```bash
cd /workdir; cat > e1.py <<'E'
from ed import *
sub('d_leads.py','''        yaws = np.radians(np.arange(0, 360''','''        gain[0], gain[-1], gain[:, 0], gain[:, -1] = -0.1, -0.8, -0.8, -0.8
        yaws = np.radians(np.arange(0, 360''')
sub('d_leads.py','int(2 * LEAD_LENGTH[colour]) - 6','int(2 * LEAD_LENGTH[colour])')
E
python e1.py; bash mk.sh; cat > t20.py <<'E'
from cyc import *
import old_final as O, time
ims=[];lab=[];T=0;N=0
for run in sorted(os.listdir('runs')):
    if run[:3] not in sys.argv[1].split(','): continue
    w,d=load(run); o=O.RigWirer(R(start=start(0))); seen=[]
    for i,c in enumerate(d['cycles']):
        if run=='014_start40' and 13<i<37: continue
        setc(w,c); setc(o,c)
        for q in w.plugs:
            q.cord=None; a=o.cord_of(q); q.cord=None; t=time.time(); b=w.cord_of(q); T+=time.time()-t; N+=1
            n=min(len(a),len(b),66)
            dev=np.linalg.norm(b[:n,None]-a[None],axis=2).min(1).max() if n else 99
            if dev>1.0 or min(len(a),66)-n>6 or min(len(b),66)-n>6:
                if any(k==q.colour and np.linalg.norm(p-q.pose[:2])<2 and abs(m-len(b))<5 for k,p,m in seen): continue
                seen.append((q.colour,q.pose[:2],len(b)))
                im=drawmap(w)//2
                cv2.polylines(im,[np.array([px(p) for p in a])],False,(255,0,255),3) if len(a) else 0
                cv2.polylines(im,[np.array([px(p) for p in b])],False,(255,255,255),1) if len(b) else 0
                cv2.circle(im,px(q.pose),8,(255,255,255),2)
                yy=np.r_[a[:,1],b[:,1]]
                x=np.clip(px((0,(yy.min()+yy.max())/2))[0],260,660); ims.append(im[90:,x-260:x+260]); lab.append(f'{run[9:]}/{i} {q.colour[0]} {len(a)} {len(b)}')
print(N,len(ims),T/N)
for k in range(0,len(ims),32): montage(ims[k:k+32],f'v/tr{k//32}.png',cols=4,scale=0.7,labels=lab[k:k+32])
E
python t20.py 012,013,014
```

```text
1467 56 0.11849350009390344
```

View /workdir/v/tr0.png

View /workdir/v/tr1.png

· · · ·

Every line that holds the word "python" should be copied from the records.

python e1.py; bash mk.sh; cat > t20.py <<'E'
python t20.py 012,013,014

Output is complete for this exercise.